Nikmat kedamaian di tengah perbedaan harus selalu dipupuk. Oleh siap? Tentunya siapa saja yang mengerti akan nilai-nilai perbedaan membawa kepada kedamaian. Pemimpin, cendekiawan, ustaz, tokoh agama, masyarakat, pemuda, penulis, jurnalis bersepakat dan massif memberi edukasi menjaga kerukunan di tengah perbedaan. Dihindari pernyataan-pernyataan provokatif keunggulan diri dan kelompok yang ujung-ujungnya saling melemahkan dan mencela.
Sisi yang lain pula, menghormati di tengah perbedaan perlu dipupuk agar Indonesia yang terkenal dengan aneka ragam bahasa, suku, agama, mampu menjadi miniatur dunia bahwa kedamaian di dalamnya menjadi nomor wahid. Cita-cita besar ini perlu gayung sambut banyak orang dari berbagai latar belakang. Sehingga, semboyan “Bhinneka Tunggal Ika” yang diartikan “berbeda-beda tetapi tetap satu jua” adalah representasi dari penghargaan terhadap bentu-bentuk perbedaan yang ada.

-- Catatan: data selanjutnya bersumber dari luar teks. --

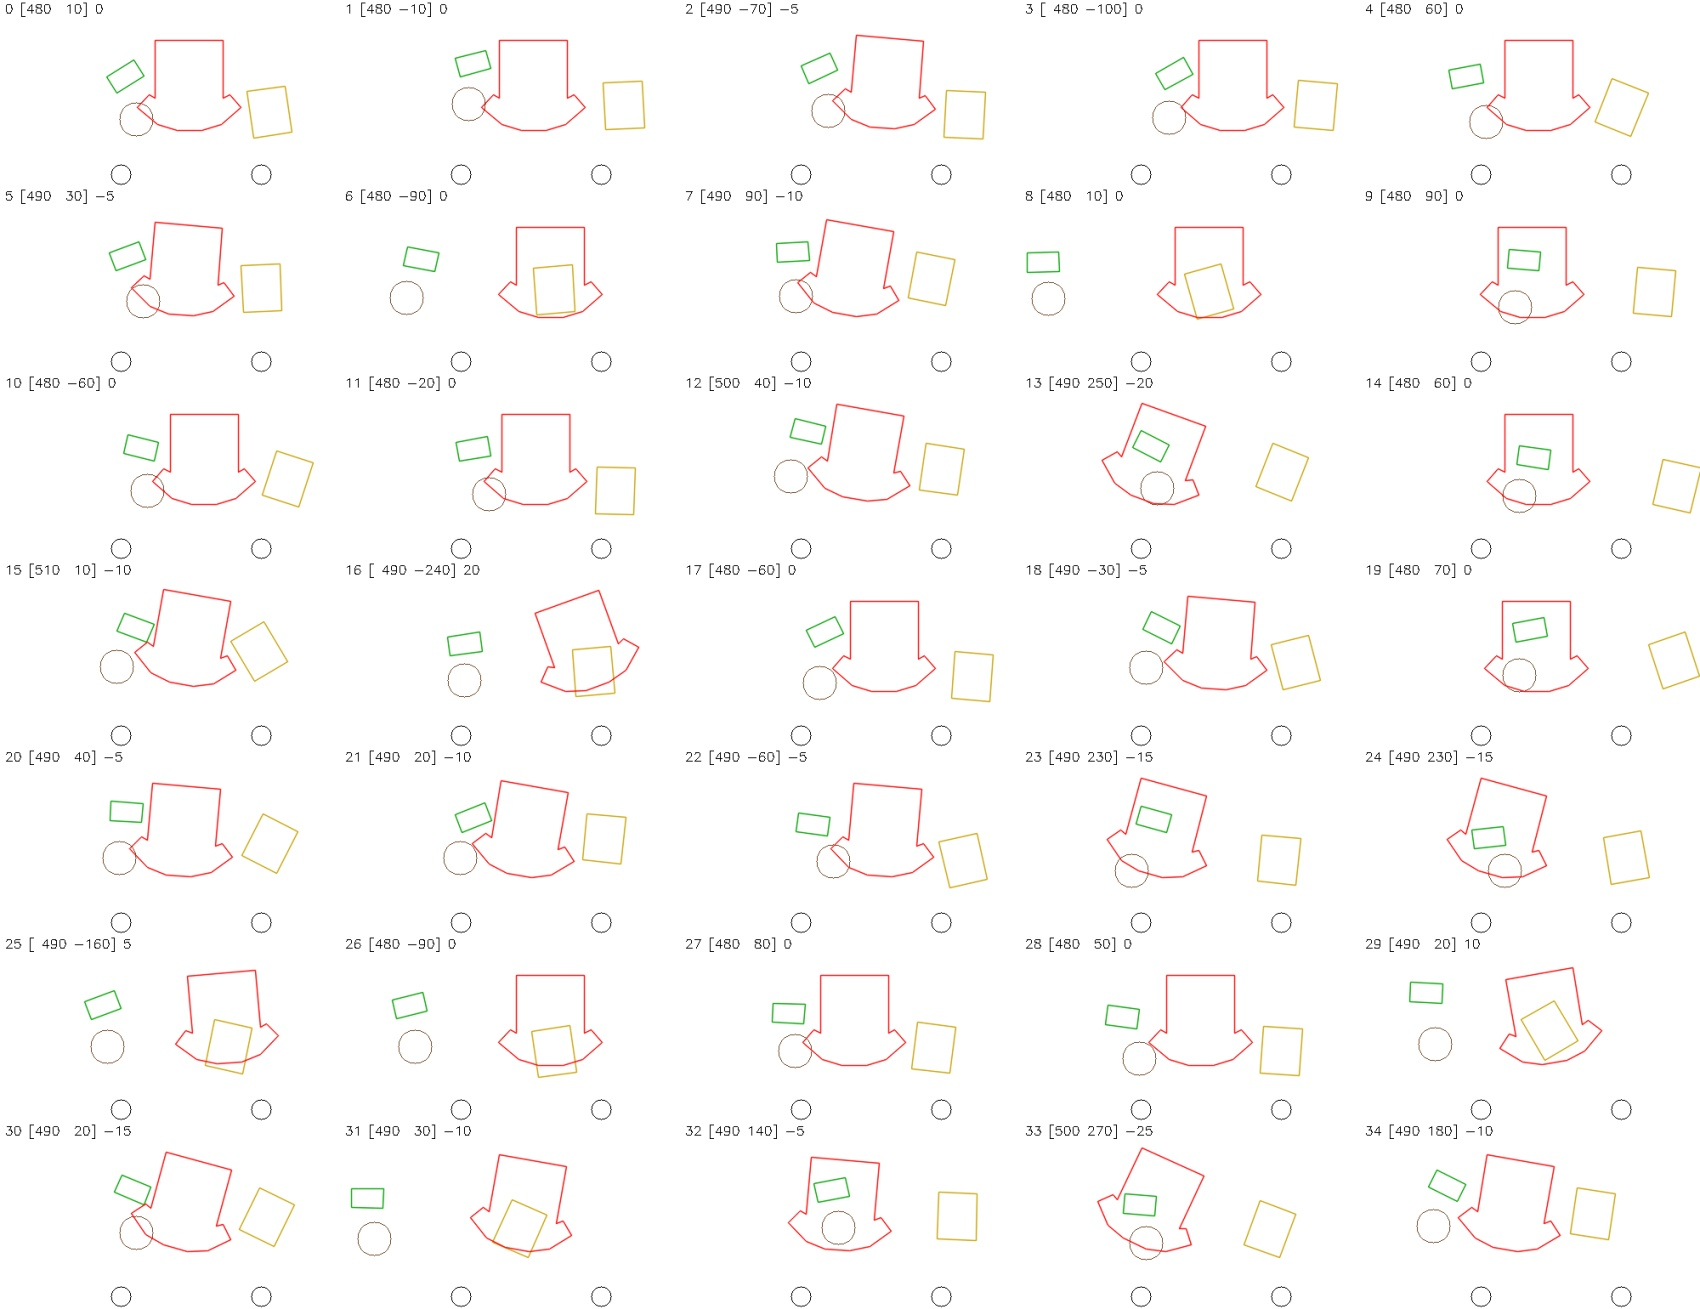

Islam sendiri ketika kita menengok surah Al-Hujurat: 13, yang artinya: “Hai manusia, sesungguhnya Kami menciptakan kamu dari seorang laki-laki dan seorang perempuan dan menjadikan kamu berbangsa-bangsa dan bersuku-suku supaya kamu saling mengenal. Sesungguhnya orang yang paling mulia diantara kamu di sisi Allah ialah orang yang paling bertakwa di antara kamu. Sesungguhnya Allah Maha mengetahui lagi Maha Mengenal,” tegas menunjukkan, bila perbedaan adalah keniscayaan. Bukan hanya dalam perkara agama, melainkan dalam perkara lain seperti gender, suku, bangsa dan lainnya.
Dikarenakan perbedaan sudah menjadi keniscayaan, tidak sepatutnya menjadi penyebab perpecahan. Melainkan kita jadikan jawaban untuk saling mengenal satu sama lain sehingga terbentuk horizon local wisdom ciptaan Allah maupun Islam ala Indonesia khususnya. Terhadap hal ini, Prof. Umar Shihab (2017:6) juga menegaskan, dalam perbedaan kemungkinan untuk bersatu itu ada. Tetapi kalau perpecahan kata beliau, tidaklah demikian.
Terhadap itu pula, mengutip Dr. Yusuf Al-Qardhawi dalam bukunya “Memahami Khazanah Klasik, Mazhab dan Ikhtilaf” (2003:177), dari Mahmud Al-Khazandari, ia menyebut fikih perbedaan (figh al-ikhtilaf) justru dengan sebuatan fikih persatuan (fiqh al-i’tilaaf). Sebab, baginya yang menjadi tujuan dalam memahami fikih perbedaan adalah justru untuk mewujudkan persatuan di antara umat Islam.
Melalui secuil ulasan penulis di atas, mari kita pahami, bila Idul Fitri sama-sama kita diperingati 1 Syawal 1444 H/2023 M.
* Penulis adalah Dosen Prodi PAI, Fakultas Tarbiyah, Universitas Nahdlatul Ulama Sunan Giri (UNUGIRI).